Cavernomas in the occipital lobe are relatively rare. Because of the proximity to the visual cortex and incoming subcortical tracts, microsurgical removal of occipital cavernomas may be associated with a risk of visual field defects. The goal of the study was to analyze long-term outcome after operative treatment of occipital cavernomas with special emphasis on visual outcome.
Of the 390 consecutive patients with cavernomas who were treated at Helsinki University Central Hospital between 1980 and 2011, 19 (5%) had occipital cavernomas. Sixteen patients (4%) were surgically treated and are included in this study. The median age was 39 years (range 3–59 years). Seven patients (56%) suffered from hemorrhage preoperatively, 5 (31%) presented with visual field deficits, 11 (69%) suffered from seizures, and 4 (25%) had multiple cavernomas. Surgery was indicated for progressive neurological deterioration. The median follow-up after surgery was 5.25 years (range 0.5–14 years).

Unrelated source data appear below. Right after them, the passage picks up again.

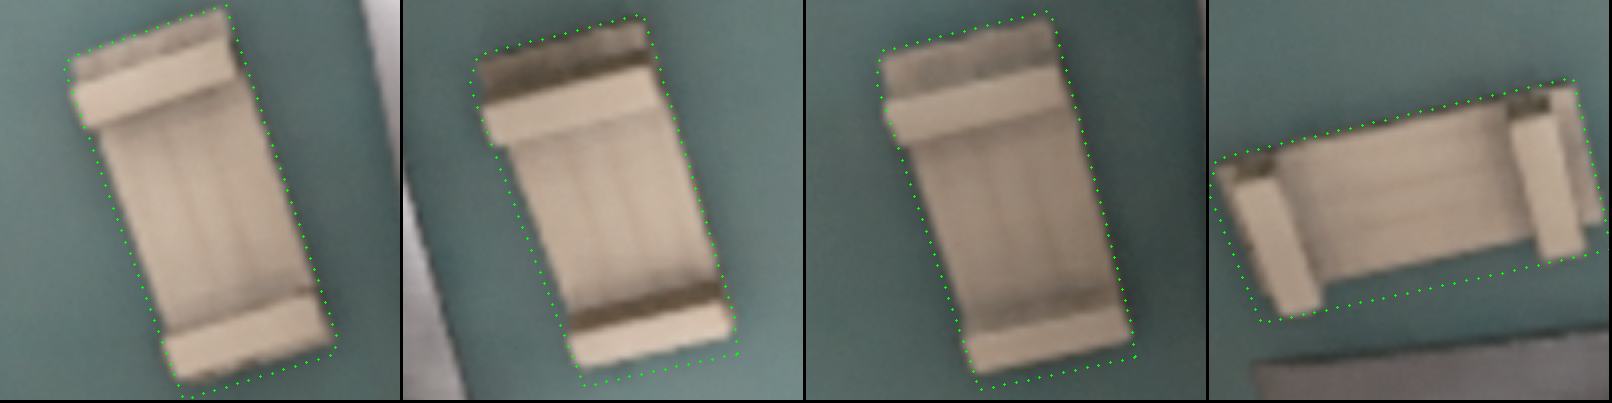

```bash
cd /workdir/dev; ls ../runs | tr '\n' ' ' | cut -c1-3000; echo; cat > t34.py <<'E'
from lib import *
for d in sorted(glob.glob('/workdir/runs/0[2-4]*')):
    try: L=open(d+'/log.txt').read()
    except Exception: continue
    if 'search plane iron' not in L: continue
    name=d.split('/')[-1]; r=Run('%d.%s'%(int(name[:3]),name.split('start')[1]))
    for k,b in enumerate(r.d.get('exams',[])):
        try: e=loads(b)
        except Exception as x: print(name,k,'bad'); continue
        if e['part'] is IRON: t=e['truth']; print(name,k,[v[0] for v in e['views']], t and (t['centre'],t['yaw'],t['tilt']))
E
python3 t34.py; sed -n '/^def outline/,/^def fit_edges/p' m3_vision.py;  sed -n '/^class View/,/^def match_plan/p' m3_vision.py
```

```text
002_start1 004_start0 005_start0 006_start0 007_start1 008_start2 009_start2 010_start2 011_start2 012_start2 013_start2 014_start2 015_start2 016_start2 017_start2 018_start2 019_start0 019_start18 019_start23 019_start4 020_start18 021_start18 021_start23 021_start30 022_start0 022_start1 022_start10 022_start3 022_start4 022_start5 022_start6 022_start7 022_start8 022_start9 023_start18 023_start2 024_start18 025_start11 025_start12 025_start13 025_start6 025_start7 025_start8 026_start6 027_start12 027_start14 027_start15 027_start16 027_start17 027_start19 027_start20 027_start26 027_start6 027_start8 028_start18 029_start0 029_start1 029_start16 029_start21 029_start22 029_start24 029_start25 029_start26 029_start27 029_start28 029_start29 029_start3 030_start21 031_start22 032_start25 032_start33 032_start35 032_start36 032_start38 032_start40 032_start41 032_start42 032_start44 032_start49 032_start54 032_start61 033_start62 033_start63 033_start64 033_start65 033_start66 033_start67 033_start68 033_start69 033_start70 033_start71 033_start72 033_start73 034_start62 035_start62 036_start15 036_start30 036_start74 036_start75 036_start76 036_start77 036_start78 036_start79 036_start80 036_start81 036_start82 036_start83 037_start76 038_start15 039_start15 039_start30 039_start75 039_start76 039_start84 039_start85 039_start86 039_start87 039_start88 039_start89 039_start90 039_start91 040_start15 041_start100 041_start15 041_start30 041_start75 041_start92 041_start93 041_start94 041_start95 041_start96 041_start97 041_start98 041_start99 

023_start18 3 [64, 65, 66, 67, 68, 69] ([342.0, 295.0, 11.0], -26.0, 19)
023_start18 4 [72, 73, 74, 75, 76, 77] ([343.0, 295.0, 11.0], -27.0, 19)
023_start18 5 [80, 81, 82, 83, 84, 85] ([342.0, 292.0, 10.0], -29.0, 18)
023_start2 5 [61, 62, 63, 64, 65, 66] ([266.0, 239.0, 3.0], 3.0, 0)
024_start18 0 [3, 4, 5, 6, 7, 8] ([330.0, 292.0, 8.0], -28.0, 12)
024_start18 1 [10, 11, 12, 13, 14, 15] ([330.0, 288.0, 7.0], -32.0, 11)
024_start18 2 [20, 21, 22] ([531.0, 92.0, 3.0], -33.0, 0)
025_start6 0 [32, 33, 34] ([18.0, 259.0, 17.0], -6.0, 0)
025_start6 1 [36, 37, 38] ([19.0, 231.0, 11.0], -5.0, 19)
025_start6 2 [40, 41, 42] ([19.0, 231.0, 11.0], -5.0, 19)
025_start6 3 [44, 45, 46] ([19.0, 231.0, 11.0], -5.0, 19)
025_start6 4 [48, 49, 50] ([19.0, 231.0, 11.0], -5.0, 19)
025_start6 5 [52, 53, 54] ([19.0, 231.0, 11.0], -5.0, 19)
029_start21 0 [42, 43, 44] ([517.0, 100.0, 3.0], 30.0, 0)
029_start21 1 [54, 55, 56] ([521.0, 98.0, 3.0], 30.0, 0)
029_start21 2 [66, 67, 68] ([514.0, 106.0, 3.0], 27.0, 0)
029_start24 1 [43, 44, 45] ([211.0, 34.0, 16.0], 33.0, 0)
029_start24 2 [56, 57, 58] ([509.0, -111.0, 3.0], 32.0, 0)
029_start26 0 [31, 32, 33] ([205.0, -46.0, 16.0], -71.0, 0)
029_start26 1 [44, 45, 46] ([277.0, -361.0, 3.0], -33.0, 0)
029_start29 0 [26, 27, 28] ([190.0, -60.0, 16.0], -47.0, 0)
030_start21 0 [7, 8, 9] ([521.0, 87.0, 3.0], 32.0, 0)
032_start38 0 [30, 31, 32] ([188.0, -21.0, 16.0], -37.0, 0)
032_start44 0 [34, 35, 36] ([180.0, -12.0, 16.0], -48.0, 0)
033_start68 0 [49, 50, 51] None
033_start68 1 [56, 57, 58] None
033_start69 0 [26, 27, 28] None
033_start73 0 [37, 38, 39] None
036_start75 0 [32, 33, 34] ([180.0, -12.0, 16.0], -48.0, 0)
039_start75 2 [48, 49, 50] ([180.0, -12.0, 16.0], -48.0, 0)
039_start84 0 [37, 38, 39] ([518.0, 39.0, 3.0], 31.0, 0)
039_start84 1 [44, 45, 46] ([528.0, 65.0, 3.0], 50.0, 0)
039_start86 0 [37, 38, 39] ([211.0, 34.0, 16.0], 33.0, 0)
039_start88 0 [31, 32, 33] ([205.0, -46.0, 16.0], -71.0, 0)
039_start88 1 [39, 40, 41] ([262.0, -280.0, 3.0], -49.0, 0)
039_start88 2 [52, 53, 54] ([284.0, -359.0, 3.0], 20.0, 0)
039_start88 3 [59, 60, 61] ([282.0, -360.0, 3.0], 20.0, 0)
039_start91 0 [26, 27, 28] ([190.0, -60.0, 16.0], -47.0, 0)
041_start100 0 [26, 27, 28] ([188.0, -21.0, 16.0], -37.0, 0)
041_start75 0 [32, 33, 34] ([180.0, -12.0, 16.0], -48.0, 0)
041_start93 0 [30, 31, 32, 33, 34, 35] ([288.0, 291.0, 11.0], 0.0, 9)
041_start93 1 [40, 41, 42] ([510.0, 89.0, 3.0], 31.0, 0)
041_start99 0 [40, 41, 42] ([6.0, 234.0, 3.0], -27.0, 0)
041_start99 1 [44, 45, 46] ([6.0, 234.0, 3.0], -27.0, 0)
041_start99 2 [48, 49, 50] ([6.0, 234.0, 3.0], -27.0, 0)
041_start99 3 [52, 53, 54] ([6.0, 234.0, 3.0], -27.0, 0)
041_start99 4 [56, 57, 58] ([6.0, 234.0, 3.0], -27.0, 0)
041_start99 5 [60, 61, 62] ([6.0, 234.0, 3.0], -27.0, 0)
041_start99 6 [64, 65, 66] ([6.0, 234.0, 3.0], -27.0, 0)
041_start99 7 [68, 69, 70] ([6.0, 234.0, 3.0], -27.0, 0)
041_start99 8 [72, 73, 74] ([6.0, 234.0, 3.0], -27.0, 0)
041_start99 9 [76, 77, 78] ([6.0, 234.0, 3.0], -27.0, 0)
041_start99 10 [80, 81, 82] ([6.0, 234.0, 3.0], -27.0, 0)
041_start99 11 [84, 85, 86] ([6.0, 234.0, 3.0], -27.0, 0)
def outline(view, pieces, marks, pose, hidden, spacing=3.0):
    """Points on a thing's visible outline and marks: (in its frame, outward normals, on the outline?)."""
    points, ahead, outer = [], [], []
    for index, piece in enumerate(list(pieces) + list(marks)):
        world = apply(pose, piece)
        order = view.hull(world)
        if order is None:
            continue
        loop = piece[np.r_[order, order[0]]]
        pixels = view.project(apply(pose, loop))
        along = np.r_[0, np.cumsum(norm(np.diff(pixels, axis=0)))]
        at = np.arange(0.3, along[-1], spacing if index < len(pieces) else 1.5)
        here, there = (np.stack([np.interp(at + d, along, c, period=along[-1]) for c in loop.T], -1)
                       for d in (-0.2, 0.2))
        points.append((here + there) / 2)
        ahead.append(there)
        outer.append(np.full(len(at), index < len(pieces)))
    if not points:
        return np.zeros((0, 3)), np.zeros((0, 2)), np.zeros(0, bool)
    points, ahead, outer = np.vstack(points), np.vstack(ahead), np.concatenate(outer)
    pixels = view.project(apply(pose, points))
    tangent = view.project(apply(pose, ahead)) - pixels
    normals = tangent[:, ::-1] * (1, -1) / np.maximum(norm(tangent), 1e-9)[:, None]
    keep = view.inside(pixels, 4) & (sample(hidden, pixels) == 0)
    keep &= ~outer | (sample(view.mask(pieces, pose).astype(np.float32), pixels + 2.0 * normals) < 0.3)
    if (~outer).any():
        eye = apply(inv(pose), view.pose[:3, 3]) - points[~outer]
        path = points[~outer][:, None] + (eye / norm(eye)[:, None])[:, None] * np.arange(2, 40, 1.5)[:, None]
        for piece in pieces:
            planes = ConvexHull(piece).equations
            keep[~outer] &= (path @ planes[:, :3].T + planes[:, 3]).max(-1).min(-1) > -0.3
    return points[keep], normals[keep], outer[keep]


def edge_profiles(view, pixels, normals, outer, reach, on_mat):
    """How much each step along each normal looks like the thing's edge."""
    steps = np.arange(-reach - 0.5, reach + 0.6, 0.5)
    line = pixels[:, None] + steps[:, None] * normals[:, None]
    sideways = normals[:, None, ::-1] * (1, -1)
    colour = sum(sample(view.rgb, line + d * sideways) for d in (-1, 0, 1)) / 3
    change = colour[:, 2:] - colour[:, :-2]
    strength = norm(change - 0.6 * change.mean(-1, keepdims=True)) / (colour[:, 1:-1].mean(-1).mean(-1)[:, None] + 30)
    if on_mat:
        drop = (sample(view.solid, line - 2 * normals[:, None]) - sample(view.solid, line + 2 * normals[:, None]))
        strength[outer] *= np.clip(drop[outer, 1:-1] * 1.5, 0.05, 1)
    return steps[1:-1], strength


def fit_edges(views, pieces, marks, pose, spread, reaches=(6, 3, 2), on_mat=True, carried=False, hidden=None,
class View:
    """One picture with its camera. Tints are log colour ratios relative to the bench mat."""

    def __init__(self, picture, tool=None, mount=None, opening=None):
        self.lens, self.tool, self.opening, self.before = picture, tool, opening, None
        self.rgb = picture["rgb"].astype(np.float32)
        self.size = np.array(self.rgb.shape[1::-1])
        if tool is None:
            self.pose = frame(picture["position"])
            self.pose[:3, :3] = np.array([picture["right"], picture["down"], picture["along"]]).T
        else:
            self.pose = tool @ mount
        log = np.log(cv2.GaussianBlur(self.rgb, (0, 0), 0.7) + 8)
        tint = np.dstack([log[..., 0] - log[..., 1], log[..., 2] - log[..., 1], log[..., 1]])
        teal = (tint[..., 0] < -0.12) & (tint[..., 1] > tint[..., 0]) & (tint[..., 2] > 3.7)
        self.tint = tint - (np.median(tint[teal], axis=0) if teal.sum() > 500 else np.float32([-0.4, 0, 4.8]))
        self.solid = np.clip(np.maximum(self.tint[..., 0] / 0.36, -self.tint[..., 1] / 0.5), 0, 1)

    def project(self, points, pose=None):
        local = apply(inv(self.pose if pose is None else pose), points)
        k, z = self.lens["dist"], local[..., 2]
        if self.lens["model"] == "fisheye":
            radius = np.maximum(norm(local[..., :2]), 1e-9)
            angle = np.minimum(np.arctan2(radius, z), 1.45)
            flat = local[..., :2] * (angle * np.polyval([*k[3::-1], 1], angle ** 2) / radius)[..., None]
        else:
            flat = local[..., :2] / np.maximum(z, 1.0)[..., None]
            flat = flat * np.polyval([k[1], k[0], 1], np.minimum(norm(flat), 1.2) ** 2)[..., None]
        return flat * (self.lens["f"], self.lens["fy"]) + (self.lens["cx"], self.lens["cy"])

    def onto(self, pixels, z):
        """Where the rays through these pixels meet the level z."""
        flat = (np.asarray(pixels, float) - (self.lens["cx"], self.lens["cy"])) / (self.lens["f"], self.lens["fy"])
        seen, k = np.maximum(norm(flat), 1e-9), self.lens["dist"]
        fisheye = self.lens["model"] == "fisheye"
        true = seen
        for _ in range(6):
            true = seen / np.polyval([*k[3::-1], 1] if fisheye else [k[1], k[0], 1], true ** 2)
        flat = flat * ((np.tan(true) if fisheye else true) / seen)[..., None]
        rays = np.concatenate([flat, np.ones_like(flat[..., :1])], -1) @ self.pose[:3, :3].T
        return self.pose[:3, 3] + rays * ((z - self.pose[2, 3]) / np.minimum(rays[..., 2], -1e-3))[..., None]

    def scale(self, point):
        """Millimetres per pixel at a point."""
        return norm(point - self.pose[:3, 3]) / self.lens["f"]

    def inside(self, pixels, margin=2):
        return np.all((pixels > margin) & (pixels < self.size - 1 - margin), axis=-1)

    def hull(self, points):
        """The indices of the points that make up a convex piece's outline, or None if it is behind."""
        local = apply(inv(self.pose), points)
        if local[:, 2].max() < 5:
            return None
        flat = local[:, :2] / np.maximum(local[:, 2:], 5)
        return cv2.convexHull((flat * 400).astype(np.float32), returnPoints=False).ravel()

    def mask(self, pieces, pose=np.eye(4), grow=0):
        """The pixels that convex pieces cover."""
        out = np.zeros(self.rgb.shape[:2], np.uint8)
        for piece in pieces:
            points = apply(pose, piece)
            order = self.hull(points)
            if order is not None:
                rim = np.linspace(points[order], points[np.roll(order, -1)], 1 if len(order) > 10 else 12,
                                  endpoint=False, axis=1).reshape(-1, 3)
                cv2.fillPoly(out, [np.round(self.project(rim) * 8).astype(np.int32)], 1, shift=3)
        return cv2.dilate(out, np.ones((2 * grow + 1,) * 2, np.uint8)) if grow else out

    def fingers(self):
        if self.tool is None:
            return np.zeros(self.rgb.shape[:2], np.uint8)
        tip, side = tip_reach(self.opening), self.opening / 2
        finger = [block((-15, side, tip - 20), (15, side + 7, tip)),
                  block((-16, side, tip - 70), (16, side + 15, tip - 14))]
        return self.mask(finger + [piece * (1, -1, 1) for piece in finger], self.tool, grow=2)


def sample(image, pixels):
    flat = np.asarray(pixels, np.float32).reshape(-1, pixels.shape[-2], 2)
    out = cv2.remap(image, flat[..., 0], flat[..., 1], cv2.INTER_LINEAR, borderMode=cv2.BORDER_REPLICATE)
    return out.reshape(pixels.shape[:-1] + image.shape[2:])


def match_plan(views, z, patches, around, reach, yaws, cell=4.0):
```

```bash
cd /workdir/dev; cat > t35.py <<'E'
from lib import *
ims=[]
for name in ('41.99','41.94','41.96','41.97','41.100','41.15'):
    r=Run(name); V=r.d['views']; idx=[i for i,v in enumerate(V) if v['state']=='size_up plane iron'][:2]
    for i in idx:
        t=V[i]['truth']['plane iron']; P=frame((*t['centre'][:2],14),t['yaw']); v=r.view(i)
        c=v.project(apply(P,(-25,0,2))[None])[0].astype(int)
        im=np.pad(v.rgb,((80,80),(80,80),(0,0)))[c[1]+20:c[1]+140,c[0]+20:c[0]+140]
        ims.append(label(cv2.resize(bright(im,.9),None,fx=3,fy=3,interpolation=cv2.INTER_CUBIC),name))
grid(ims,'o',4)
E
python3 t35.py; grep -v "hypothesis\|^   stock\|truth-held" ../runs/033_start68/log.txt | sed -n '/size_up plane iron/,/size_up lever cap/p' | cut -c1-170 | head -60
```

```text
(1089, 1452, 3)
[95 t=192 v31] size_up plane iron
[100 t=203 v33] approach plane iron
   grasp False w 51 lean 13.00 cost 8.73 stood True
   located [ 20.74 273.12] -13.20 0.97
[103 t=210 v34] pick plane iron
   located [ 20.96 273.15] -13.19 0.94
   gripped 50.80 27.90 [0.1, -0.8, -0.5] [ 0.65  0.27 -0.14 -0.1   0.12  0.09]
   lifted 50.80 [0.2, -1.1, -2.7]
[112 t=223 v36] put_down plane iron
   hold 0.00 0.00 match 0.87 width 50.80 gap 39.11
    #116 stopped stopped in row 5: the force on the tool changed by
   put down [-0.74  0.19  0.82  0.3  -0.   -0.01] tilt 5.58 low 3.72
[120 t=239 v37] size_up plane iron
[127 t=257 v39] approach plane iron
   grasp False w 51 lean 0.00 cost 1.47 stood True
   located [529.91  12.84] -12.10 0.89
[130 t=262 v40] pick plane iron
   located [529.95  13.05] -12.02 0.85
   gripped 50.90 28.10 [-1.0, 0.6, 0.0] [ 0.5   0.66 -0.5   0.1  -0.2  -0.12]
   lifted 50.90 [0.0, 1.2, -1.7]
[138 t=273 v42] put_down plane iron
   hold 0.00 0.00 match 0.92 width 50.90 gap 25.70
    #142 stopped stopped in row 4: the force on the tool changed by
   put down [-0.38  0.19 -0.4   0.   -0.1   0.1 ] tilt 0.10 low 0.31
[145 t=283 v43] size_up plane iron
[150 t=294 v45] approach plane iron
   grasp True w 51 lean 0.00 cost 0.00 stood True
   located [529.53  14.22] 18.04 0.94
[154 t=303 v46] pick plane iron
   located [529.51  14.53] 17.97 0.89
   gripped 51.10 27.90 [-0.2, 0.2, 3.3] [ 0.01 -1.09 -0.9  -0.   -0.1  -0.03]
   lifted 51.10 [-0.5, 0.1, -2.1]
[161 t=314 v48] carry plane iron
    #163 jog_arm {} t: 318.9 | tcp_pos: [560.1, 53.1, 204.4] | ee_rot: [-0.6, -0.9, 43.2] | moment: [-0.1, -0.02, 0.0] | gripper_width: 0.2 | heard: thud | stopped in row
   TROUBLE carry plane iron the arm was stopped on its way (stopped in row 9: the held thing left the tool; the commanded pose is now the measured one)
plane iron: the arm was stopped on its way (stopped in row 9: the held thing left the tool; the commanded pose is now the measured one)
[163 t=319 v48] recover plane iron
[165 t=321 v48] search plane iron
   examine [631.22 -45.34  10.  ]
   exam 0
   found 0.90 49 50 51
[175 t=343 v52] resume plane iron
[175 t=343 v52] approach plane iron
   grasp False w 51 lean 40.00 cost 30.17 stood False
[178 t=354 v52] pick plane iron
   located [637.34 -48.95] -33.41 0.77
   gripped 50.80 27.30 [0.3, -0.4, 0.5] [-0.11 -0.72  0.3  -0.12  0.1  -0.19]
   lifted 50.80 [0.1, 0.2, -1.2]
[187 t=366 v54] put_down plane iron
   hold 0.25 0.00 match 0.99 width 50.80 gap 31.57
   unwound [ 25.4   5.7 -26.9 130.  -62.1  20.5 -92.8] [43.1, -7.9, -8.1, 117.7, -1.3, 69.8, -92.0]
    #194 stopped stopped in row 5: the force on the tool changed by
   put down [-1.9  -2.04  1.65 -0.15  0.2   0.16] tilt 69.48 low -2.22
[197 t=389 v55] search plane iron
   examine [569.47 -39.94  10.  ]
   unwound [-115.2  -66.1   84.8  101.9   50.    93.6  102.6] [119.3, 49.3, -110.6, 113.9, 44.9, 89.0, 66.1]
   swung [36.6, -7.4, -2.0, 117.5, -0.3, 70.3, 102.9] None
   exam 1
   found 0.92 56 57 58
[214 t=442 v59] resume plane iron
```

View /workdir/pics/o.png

All patients underwent thorough neuroophthalmological assessment to determine visual outcome after surgery. Visual fields were classified as normal, mild homonymous visual field loss (not disturbing the patient, driving allowed), moderate homonymous visual field loss (disturbing the patient, driving prohibited), and severe visual field loss (total homonymous hemianopia or total homonymous quadrantanopia). At the last follow-up, 4 patients (25%) had normal visual fields, 6 (38%) had a mild visual field deficit, 1 (6%) complained of moderate visual field impairment, and 5 (31%) had severe homonymous visual field loss. Cavernomas seated deeper than 2 cm from the pial surface carried a 4.4-fold risk of postoperative visual field deficit relative to superficial ones (p = 0.034). Six (55%) of the 11 patients presenting with seizures were seizure-free postoperatively. Eleven (69%) of 16 patients had no disability during the long-term follow-up.
Surgical removal of occipital cavernomas may carry a significant risk of postoperative visual field deficit, and the risk is even higher for deeper lesions. Seizure outcome after removal of these cavernomas appeared to be worse than that after removal in other supratentorial locations. This should be taken into account during preoperative planning.